Эту особенность творческой манеры Б. Райта подметил Д. Грирсон: «Бэзил Райт концентрирует внимание почти исключительно на движении, строя его в разнообразно нюансируемых планах. И для тех, чей глаз достаточно тренирован, кто обладает тонкостью восприятия, могут стать волнующими бесконечные варианты одной темы, столь простой, как перевозка бананов. (Автор имеет в виду ленту режиссёра «Груз из Ямайки» – Г. П.)…чувство формы и движения у Райта индивидуально и отличается своеобразной тонкостью».[28] Заметим, что Грирсон, признавая высокое творческое мастерство и коллег-англичан, и американца Флаэрти, и немца Руттмана, всегда подчёркивал, что для него в их лентах не хватает определённого социального анализа предлагаемого жизненного пласта. Однако это предубеждение не мешало ему высоко оценивать их достижения в области, как он называл это направление, «симфонического жанра».
Наиболее органично соединились идеи просветительской прагматики социальных целей и поэтическая интерпретация реальной обыденности в картине «Ночная почта» (1935), где авторы Б. Райт и Г. Уотт представили деятельность рабочих почтового поезда, который регулярно ночью пересекает Англию, доставляя почту. В этой ленте наиболее отчетливо видны творческие особенности программы английской школы. Здесь последовательно воспроизведены технологические процессы обслуживания железнодорожниками проходящих поездов, способы передачи почтовой корреспонденции маленьким населённым пунктам без остановки поезда, «драматургия» сортировки почты на ходу поезда. Стремительный ритм движения поезда определяет чёткую и выразительную монтажную форму фильма.
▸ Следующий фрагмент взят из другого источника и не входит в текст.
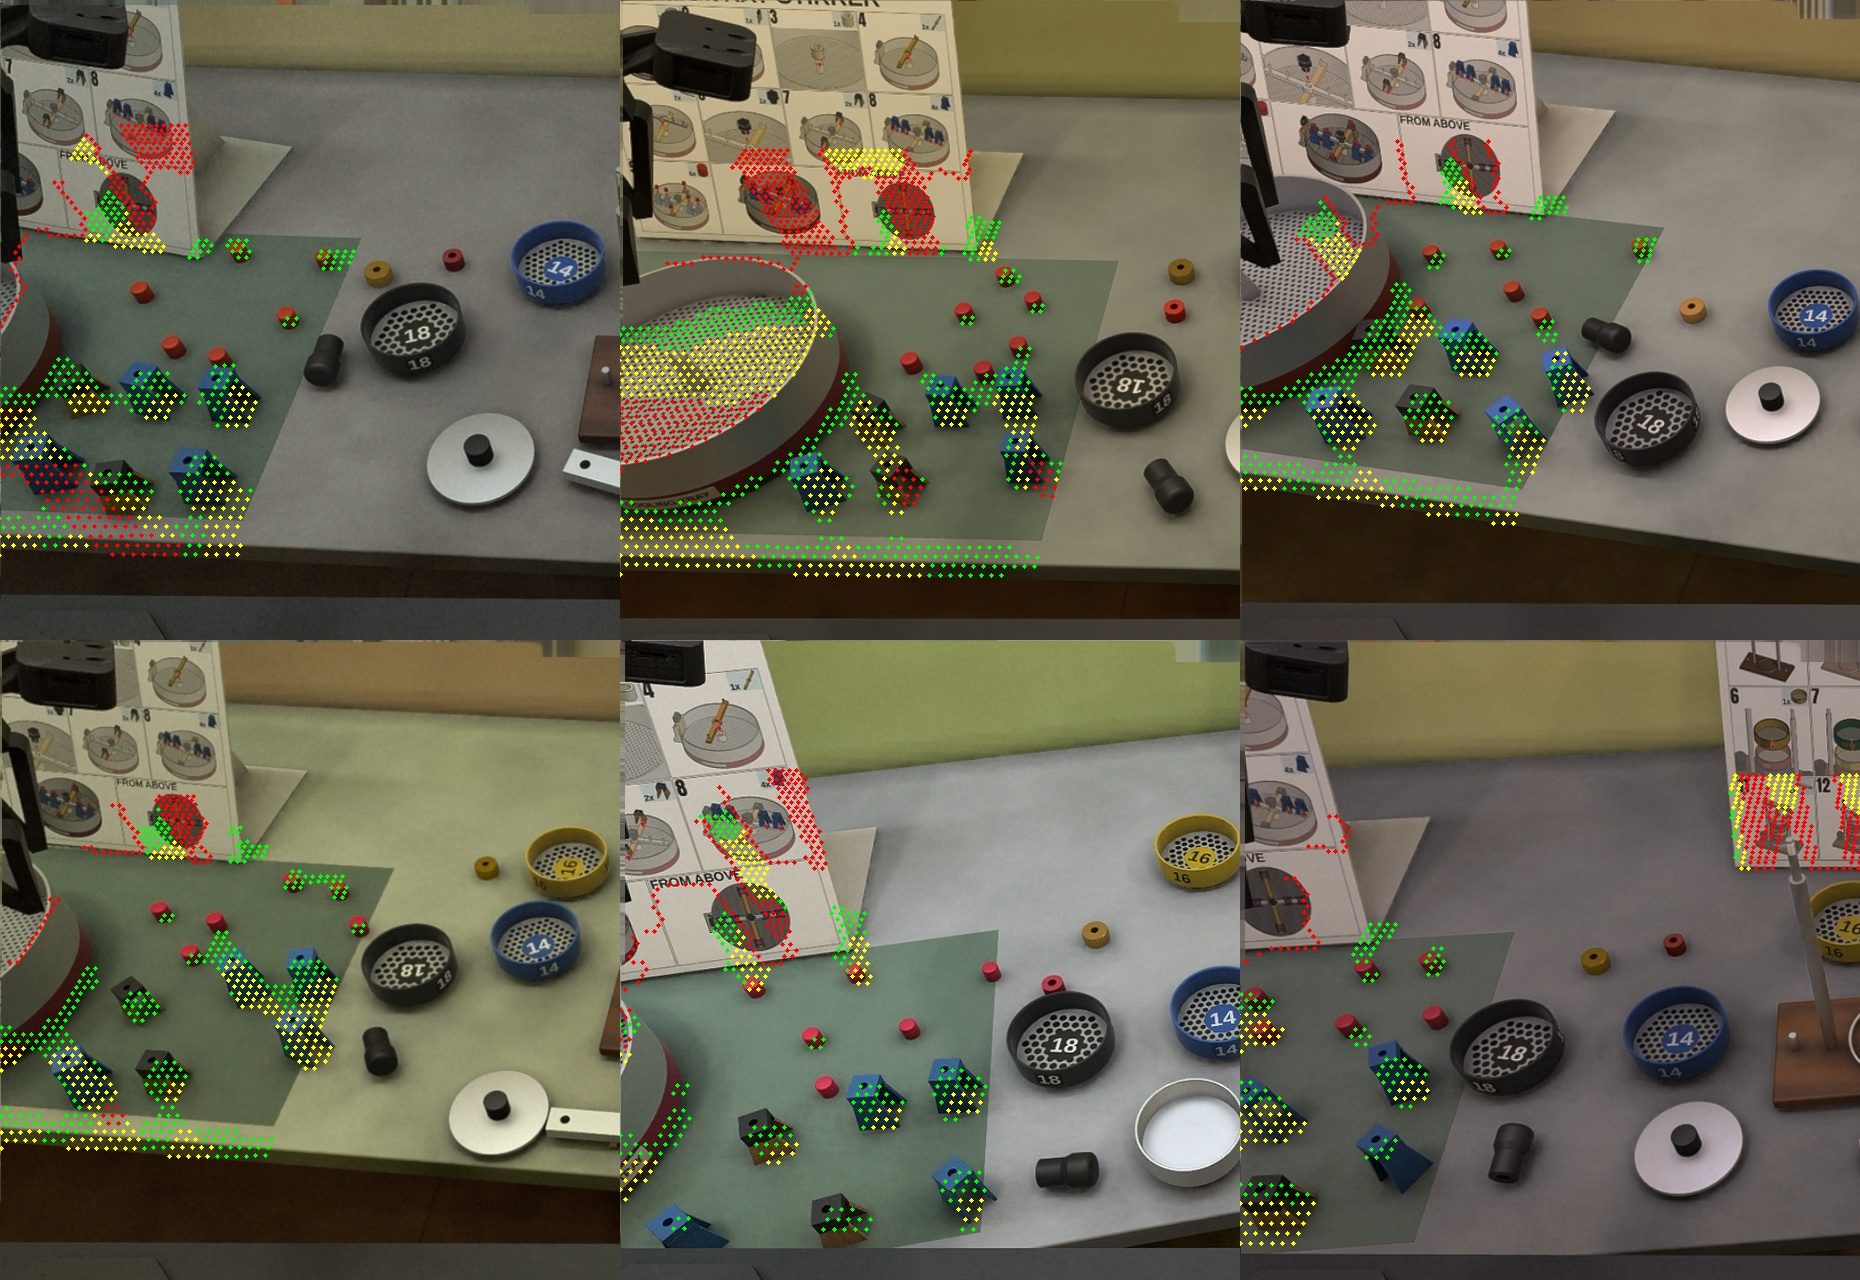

В отличие от предыдущей ленты Райта в картине нет изысканной сюжетной композиции. Действие следует за событийной логикой производственного процесса. Однако именно в принципах творческого воспроизведения на экране простой жизненной драматургии авторы и достигают наибольшей виртуозности, которая базируется на высоком профессионализме.
Рассмотрим один эпизод: подготовка и сбрасывание почтового рюкзака, что позволяет поезду на ходу обмениваться почтой с местными станциями. Этой сцене предшествует развёрнутый рассказ, где продемонстрирована слаженность и тщательность работы сортировщиков писем, атмосфера их быстрого, но не суетливого труда, напряжение которого снимается незамысловатой шуткой. Действие наполнено движением: покачивание вагона, быстрое мелькание рук почтовиков, горизонтальное продвижение по проходу руководителя и рабочего, который переносит мешки в тамбур.
Именно там и разворачивается рассказ о том, что в намёках содержалось во всём предыдущем действии фильма и побуждало зрителя задаваться вопросом: каким образом происходит обмен почтовыми рюкзаками на полном ходу поезда? Поводом для подробного прямого, а не закадрового объяснения становится неопытность молодого работника, которому бывалый коллега объясняет последовательность его профессиональных действий. Подобное сюжетное решение позволяет перевести дидактику дикторского комментария в прямое внутрикадровое действие. Мастер показывает, разъясняя свои жесты, каким образом нужно укладывать и крепить мешок, молодой уточняет детали, а зритель в череде выразительно снятых кадров улавливает логику всего действия.
Но драматическое напряжение повествования не определяется только сюжетом производственного процесса, авторы включают в эту маленькую новеллу элементы эмоциональной интриги. Опытный почтовик не позволяет раньше времени выпустить рюкзак, заставляя коллегу и зрителя отсчитывать мосты и стыки до нужного мгновения. Череда быстрых монтажных планов пролетающих пейзажей и крупных планов действующих лиц создают истинно кинематографический эффект напряжённого ожидания (англ, suspense), которое разрешается репликой: «Now!» и скрытое напряжение переходит в прямое экранное действие. Открываются ловушки, опускается рычаг с прикреплённым рюкзаком, и громкий лязг подтверждает завершение сцены: одни мешки сброшены, другие появились в тамбуре вагона.